Self-awareness bracketed as a spiritual act now turns out to be applied by scientists on machines. Self-aware systems can in fact measure thought leadership KPIs for better branding.

There is a famous story from Indian mythology about a half-monkey and half-human creature named Lord Hanuman. He goes in search of the abducted wife of his ally Lord Rama. They come to the tip of the Indian peninsula. Their search halts at this point because there is no one in the army who can cross the river and continue the search. Then, the commander of the army reminds the unaware Lord Hanuman that he was blessed with a boon as a child to morph himself and fly great lengths by merely believing that he could do so. 

Lord Hanuman unaware of this strength would be sitting among the other soldiers assuming that the search comes to an end at the seashore.
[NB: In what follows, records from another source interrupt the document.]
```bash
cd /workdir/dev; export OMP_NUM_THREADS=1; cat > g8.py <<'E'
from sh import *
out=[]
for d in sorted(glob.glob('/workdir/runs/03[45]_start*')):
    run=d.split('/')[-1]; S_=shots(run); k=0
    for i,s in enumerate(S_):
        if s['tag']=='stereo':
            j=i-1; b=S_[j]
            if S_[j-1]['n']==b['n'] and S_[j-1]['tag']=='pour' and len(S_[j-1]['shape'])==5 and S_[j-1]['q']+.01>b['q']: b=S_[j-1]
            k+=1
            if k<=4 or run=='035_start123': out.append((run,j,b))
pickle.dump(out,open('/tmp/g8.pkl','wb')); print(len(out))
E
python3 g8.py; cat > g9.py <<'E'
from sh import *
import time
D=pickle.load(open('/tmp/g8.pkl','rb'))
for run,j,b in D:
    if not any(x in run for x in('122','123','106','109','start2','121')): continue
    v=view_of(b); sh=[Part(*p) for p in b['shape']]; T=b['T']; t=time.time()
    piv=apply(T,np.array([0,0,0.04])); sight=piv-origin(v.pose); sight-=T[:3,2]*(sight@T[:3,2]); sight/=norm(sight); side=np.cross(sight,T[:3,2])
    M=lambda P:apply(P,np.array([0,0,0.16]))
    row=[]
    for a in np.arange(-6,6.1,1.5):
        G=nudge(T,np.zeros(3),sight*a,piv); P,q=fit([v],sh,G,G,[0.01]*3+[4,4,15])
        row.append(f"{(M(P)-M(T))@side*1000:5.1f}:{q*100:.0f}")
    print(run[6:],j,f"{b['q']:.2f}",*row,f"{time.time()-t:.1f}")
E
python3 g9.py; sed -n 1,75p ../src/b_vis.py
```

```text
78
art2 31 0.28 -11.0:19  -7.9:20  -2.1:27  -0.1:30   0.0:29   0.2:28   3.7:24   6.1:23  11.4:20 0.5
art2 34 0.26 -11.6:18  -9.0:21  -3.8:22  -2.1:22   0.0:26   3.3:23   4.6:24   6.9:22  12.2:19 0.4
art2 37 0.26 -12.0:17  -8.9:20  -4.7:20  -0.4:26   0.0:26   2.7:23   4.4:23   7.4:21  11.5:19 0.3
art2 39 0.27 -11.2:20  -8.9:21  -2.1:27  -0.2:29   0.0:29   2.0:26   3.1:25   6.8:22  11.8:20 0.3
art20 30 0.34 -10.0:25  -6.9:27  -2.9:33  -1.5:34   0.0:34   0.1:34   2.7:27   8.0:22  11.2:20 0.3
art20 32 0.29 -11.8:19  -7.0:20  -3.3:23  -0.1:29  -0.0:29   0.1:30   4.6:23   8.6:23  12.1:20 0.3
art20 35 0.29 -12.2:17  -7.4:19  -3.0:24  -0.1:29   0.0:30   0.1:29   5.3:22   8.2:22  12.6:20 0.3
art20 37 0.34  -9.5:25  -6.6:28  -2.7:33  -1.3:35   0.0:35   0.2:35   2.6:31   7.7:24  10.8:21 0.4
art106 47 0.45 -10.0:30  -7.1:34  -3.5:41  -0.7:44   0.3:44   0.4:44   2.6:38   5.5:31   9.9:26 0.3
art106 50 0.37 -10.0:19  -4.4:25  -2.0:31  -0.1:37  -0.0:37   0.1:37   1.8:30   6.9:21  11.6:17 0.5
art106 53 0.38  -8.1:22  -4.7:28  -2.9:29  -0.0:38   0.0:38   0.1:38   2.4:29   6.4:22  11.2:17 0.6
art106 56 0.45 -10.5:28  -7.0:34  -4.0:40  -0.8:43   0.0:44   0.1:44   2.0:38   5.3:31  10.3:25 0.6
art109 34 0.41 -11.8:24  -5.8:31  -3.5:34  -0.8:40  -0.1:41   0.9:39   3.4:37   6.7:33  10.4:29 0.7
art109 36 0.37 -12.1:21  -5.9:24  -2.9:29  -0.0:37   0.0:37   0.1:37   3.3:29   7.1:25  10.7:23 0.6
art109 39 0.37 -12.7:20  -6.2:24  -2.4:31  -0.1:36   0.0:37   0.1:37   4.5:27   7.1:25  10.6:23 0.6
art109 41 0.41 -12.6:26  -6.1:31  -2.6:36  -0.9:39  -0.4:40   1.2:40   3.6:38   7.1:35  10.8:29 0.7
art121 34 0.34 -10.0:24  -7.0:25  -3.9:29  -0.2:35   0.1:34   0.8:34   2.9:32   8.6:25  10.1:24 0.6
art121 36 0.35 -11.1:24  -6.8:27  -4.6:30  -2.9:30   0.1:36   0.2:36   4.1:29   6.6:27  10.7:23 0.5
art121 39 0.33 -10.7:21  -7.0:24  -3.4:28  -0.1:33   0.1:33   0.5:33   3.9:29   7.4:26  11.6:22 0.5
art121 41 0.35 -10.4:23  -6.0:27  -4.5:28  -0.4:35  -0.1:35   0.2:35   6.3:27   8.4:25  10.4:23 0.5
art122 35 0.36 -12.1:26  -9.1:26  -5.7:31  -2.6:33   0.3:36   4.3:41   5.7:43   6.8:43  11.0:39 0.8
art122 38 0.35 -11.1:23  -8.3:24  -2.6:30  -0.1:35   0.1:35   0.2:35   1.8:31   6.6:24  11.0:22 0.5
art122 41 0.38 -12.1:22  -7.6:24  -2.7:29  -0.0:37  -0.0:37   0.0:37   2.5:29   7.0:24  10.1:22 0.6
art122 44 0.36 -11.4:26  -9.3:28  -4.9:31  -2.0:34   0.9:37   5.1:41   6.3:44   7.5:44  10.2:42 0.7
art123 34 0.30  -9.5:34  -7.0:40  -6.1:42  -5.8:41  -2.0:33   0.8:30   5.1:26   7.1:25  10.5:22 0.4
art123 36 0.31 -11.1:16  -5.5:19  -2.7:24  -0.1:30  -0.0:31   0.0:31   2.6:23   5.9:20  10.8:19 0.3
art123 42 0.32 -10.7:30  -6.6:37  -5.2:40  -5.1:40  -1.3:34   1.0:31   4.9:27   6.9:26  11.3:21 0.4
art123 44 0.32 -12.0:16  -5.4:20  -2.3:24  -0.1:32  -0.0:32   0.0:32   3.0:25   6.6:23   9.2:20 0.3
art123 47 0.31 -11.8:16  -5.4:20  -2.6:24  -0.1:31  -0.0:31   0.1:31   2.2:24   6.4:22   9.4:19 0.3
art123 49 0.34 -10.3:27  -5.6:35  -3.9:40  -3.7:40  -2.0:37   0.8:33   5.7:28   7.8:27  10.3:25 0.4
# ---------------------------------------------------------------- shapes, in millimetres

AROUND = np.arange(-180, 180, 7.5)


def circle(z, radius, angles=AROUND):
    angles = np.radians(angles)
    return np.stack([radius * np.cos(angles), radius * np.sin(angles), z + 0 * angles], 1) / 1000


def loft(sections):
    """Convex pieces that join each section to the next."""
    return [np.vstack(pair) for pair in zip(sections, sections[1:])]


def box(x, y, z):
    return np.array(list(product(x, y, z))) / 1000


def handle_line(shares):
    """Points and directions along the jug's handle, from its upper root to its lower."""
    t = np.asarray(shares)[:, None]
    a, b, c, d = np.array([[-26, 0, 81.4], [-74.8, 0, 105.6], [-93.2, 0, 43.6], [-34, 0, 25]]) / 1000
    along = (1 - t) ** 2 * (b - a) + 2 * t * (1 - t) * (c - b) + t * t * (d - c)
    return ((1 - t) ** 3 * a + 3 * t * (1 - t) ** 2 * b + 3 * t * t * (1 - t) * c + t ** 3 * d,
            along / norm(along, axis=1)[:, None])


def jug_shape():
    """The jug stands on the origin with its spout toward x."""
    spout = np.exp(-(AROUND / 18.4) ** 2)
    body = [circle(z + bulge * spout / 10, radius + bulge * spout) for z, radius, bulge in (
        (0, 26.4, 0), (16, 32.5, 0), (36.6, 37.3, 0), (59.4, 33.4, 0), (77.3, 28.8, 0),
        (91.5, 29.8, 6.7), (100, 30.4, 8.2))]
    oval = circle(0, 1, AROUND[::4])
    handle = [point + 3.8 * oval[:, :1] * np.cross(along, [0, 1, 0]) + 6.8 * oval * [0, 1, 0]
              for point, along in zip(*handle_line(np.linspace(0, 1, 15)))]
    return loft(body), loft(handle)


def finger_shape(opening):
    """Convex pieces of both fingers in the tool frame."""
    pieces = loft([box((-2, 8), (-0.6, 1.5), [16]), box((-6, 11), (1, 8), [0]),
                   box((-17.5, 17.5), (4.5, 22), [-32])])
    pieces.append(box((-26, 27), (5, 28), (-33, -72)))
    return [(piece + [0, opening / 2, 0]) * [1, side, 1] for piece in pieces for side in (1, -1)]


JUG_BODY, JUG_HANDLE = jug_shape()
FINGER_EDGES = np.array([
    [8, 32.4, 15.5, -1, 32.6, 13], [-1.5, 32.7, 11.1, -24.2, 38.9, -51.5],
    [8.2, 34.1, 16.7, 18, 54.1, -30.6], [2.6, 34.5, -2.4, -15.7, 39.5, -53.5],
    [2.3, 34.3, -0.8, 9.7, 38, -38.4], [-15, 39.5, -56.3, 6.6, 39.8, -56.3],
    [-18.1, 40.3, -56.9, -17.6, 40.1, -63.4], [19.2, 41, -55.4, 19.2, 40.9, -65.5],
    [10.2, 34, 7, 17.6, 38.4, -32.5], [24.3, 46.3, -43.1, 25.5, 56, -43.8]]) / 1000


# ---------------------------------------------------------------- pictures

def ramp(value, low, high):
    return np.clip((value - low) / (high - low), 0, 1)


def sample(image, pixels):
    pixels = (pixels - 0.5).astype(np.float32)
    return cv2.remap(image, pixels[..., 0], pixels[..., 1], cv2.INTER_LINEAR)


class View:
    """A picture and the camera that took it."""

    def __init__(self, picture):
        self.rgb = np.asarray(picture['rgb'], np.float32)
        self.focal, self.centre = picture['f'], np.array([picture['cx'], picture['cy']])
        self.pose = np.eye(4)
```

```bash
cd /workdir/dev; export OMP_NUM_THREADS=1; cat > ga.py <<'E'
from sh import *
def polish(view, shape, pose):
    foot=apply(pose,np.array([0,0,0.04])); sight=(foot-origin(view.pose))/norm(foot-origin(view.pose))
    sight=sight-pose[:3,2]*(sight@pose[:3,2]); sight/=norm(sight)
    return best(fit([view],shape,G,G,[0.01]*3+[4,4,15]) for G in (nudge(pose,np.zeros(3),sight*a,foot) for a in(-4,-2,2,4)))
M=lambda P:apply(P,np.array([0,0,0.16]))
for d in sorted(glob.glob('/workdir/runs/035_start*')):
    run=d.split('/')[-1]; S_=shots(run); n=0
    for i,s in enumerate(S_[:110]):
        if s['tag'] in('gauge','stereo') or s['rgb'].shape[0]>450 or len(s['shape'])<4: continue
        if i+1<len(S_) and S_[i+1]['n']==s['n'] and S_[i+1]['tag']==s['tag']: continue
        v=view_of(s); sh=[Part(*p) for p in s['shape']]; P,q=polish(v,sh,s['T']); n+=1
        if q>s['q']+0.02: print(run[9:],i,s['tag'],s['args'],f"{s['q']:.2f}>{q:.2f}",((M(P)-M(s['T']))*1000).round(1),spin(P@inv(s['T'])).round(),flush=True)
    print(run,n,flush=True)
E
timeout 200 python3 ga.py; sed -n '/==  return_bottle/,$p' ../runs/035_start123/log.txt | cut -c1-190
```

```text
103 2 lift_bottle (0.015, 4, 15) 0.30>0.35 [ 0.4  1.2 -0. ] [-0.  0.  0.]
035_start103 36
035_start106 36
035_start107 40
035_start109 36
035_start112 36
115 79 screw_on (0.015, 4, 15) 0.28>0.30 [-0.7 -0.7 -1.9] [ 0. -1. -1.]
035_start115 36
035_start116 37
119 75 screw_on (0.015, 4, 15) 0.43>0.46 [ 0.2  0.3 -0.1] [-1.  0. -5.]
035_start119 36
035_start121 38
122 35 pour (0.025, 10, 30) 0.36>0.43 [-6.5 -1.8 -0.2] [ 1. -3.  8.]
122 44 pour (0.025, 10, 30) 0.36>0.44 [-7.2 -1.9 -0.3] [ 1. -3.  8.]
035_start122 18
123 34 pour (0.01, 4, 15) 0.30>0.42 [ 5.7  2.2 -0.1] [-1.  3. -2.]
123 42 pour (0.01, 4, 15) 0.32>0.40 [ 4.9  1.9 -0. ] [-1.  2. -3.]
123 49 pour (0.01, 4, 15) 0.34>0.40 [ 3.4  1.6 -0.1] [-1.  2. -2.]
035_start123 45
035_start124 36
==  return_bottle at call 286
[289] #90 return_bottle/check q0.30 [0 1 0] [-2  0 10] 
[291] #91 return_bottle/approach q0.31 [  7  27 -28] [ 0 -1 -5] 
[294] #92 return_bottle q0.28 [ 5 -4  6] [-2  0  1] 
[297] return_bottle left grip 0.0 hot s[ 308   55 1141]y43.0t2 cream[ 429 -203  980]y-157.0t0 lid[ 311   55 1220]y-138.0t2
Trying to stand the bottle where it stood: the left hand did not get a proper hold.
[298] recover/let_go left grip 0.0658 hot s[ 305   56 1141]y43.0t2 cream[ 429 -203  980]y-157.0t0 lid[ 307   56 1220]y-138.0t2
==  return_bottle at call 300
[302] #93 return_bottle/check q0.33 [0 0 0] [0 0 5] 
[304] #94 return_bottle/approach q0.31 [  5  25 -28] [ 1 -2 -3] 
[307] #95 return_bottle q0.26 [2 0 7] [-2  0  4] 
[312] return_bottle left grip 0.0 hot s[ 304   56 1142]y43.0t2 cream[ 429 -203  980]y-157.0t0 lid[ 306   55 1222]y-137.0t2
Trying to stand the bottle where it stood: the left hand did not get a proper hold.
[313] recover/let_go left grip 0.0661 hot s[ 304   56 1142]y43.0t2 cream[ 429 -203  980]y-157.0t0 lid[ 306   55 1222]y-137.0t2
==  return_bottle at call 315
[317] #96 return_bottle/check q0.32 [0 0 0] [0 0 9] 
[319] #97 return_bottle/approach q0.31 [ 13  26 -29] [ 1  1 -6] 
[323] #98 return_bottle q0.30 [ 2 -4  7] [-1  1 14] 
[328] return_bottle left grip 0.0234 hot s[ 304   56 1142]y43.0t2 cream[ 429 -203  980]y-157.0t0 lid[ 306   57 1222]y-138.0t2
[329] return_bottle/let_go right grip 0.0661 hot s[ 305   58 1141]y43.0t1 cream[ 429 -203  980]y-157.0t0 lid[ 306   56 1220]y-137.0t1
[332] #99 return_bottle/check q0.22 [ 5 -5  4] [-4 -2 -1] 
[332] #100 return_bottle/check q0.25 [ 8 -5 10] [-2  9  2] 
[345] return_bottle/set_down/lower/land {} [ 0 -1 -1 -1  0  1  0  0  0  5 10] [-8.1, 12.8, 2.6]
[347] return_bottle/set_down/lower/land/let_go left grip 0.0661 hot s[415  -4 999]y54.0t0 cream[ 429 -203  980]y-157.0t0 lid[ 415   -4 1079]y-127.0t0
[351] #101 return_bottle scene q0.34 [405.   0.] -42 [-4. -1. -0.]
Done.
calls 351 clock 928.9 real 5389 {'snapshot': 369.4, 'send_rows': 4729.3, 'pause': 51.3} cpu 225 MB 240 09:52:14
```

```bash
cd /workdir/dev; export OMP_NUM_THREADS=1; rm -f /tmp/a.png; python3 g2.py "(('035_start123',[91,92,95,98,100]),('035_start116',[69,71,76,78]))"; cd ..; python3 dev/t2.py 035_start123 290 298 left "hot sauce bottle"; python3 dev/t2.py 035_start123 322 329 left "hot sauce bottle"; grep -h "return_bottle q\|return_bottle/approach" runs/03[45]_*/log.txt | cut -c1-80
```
When he realizes his strength, he tries and realizes that he can shift shape and size and also can fly over the sea stretch to continue the search for the abducted wife. 

While this is shelved for mythologists, there is a scientific twist to it.

Have you noticed how sensors work in an IoT environment? They receive data for specific parameters, process them, and act upon them based on their internal configuration. Let’s take a fire sensor for instance. It can sense heat, temperature fluctuations, and maybe sometimes smoke too. It then indicates to you on an app if something goes wrong or just informs you with data. 

Over a conversation with one of my IoT clients, he mentioned that a major attribute for smart embedded systems is the notion of self-awareness. And think about it, this notion enables an embedded system to monitor its own state and behavior, also the external environment. 

Self-awareness used in marketing and branding

Self-awareness is an existential behavior for marketing systems too. 

The famous five stages of awareness listed by Eugene Schwartz in his book Breakthrough Advertising has got to do with being aware of each stage through which a customer improves awareness of your brand. 

Self-awareness is also applied in marketing analytics. Analytics helps you be aware and find answers to questions like:

  • Who is my audience?
  • What do they need from me?
  • Why would they like my product or service?
  • Are they asking for something that I can give?
  • Who are the people on my team who can help me achieve this?
  • Where are they coming from? And a lot more questions

Think about it for a minute. When self-awareness can be applied to large organizations and machines, then why not for someone like us.

Thought Leaders measuring their KPIs

Dr.Taisha Eurich shares the 2×2 matrix that maps different levels of internal and external awareness. The idea is for you to reach the top right quadrant where you remain fully aware. 

Being self-aware helps you receive inputs from around you, without any bias. Clear thinking on top of it, helps you process it and you could put it to good use. 

So it is a cycle.

When you develop better self-awareness, you are able to articulate your thoughts better, both within and outside your company. This in turn adds more interest from people who discover you and your thoughts. If you had to run a thought leadership campaign and measure it, you would see that the metrics look like:

  • No of media mentions
  • No of followers
  • No of early subscribers
  • No. of content shares
  • The reading or listening time 
  • Your influencer score and things like that.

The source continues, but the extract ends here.